Lors d'une soirée, un ami entrepreneur de métier, nous a rapporté quelques anecdotes sur la vie des ouvriers Noirs sur ses chantier. Ainsi après 4 ans de travail en commun, leurs collègues tunisiens refusent encore de s'asseoir à la même table qu'eux, les Noirs mangent seuls dans leur coin. Souvent en fin de semaine, en rentrant du travail, ils se font arrêter quelques heures puis ils sont libérés…après avoir été dépouillés, étrangement les employeurs sont rarement inquiétés. Certains de ces ouvriers sont à la base des étudiants, d'autres footballeurs qui rêvent de devenir professionnels, quelques-uns ont réussi à signer une licence en faveur d'équipe locale. Un des présents n'a pas pu s'empêcher de remarquer que Sfax était devenue invivable à cause de ces clandestins. Avant d'ajouter qu'il était bien contents de les employer, il ne s'est pas gêné de préciser qu'ils étaient plus sérieux que les travailleurs locaux ! Les racistes ne sont jamais à une contradiction près. Une autre amie nous a rapportée l'histoire de sa femme de ménage Ivoirienne (étudiante à l'origine) qui vit clandestinement en Tunisie et qui avait peur de sortir dans la rue car elle se faisait régulièrement racketter par des voyous de quartier et elle n'avait jamais osé porter plainte ou même en parler.
Bref chacun a un vécu honteux à raconter. Ce n'est pas des faits divers isolés, ce n'est pas seulement des malentendus culturels, le mal est plus profond, il touche plus les clandestins mais il dépasse de loin le statut social de ces immigrés.
Comme toujours les sujets s'intriquent, immigration clandestine, travail sous-payé, pauvreté, racisme et la « petite bourgeoisie » bien installée dans ses certitudes intellectuelles peut donner libre cours à ses sentiments les plus bas. Comme si pour s'élever il fallait abaisser l'autre, sa culture, sa façon d'être. Un ethnocentrisme détestable.

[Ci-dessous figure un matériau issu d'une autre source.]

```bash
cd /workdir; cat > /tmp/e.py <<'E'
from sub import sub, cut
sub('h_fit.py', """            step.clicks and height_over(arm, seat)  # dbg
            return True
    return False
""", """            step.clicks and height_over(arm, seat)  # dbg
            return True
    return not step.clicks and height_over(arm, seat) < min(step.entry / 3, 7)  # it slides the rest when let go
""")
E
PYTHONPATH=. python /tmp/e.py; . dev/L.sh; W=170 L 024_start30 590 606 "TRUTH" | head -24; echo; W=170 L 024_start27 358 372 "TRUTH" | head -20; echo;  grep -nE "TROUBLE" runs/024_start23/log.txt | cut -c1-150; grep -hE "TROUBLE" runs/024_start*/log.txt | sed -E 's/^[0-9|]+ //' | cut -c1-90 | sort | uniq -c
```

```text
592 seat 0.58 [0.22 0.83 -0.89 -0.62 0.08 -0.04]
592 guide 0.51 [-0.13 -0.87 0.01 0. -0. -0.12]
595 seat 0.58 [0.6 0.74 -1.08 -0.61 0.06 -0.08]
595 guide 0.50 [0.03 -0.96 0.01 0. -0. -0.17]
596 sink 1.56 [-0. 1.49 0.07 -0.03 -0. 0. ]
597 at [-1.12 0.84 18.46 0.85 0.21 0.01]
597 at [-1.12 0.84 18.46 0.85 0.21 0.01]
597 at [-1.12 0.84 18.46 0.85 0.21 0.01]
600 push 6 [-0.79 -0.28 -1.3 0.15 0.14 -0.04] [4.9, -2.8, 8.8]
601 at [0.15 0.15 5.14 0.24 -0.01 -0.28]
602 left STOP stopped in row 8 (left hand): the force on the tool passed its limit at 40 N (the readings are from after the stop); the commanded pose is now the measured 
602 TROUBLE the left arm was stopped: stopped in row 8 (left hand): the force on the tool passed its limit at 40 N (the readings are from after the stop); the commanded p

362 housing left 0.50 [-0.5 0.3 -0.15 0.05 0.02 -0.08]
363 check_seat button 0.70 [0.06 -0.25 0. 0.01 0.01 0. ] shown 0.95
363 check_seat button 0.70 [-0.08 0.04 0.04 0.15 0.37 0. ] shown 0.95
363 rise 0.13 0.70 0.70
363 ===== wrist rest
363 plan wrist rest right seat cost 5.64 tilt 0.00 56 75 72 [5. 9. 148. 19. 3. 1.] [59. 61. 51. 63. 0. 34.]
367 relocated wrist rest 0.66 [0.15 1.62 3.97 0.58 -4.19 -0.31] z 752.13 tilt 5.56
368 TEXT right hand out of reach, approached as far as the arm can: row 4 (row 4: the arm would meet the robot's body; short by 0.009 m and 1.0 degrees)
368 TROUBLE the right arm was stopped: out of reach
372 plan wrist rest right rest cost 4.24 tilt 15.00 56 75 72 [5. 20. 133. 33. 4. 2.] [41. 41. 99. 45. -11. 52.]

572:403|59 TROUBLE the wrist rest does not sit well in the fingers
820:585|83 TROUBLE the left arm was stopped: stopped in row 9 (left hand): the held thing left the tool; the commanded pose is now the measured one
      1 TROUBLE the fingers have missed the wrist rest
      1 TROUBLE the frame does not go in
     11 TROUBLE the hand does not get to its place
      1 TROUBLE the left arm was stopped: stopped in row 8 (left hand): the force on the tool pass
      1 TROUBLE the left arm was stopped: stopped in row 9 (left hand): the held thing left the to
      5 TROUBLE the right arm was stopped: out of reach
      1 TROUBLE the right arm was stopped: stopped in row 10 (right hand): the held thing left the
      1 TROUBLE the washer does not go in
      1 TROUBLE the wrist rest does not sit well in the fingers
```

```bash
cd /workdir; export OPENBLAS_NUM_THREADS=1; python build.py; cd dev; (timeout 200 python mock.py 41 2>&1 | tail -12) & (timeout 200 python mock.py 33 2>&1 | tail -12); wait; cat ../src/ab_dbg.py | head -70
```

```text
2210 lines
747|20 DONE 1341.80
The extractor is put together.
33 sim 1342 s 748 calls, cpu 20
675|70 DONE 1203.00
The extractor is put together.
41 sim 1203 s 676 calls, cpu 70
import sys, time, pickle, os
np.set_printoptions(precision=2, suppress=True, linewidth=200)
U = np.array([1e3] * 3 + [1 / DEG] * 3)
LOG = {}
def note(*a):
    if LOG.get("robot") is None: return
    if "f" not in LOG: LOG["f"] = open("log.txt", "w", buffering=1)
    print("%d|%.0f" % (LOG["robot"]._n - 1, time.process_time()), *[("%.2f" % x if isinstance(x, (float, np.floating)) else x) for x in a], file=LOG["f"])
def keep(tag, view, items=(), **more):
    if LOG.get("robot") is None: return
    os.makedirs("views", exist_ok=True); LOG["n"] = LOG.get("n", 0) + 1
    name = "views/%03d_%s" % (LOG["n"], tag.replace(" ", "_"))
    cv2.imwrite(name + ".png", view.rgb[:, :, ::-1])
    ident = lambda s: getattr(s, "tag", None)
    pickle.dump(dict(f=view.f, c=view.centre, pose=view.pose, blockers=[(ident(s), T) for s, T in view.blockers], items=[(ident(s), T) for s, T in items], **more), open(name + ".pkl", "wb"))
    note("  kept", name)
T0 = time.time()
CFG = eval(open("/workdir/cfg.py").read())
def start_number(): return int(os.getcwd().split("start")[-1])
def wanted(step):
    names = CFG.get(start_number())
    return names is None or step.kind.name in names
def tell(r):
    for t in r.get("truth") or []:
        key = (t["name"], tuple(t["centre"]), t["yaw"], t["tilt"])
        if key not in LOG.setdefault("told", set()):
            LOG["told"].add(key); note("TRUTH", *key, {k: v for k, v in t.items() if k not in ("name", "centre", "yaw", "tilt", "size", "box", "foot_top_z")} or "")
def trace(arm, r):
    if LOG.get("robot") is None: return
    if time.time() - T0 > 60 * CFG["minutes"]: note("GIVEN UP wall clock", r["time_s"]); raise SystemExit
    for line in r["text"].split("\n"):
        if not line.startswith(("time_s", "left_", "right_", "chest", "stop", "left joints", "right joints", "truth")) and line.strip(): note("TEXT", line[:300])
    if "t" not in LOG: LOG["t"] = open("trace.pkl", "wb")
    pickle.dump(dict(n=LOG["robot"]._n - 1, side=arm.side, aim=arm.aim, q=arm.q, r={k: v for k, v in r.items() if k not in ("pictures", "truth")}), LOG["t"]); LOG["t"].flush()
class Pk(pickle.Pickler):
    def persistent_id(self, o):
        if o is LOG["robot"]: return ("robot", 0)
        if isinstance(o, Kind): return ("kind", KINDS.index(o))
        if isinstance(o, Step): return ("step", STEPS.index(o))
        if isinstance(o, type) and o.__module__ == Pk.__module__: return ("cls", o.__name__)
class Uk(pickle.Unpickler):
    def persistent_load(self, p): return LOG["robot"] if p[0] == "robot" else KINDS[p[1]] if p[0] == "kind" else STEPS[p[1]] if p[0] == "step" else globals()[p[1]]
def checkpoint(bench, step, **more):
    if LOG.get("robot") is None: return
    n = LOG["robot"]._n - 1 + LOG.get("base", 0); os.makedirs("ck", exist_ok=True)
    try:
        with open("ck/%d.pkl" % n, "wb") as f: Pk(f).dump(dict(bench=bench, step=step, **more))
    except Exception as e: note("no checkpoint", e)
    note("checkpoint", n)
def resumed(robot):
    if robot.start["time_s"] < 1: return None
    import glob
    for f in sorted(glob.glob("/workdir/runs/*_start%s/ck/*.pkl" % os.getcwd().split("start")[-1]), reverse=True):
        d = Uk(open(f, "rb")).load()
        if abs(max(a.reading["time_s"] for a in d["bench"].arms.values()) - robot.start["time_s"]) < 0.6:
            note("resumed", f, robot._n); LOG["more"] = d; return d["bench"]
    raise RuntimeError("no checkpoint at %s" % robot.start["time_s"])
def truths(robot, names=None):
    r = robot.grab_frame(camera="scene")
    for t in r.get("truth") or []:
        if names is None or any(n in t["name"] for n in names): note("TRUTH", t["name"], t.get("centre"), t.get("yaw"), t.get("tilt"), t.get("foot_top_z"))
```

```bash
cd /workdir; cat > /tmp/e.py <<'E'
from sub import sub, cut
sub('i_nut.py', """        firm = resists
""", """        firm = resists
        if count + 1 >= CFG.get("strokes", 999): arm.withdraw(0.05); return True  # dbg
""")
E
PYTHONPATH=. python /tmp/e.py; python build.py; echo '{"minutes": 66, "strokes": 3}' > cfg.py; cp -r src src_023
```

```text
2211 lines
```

Mais les Noirs, qu'ils soient riches ou pauvres, nationaux ou étrangers, ils sont tous logés à la même enseigne chez nous. Des lycéens fils de diplomates Noirs racontent que les taxis refusent de les prendre, pour arrêter un taxi ils sont obligés de demander à leurs copains tunisiens de le faire pour eux. Des médecins africains Noirs spécialistes, en stage dans nos hôpitaux rapportent des actes et des réflexions racistes. Lors d'une réunion médicale internationale, une jeune et brillante pharmacienne africaine noire m'a raconté d'une voix calme et uniforme un échantillon des vexations et remarques racistes qu'elle a subi dans les souks de Tunis alors qu'elle était venue passer une semaine de vacances chez nous. Je ne savais plus où me mettre. Au moment de la crise Ebola, un foyer d'étudiants a failli être fermé parce qu'une étudiante africaine Noire a eu de la fièvre suite à une angine. Une panique totale s'est emparée des responsables, cette étudiante vivait en Tunisie depuis 6 mois mais elle était Noire. Je passe sur les tests HIV et hépatite obligatoire pour les étudiants étrangers. Arrêtons ce répugnant inventaire des manifestations racistes, indéniablement le fait d'avoir une couleur de peau différente pose encore problème à certains !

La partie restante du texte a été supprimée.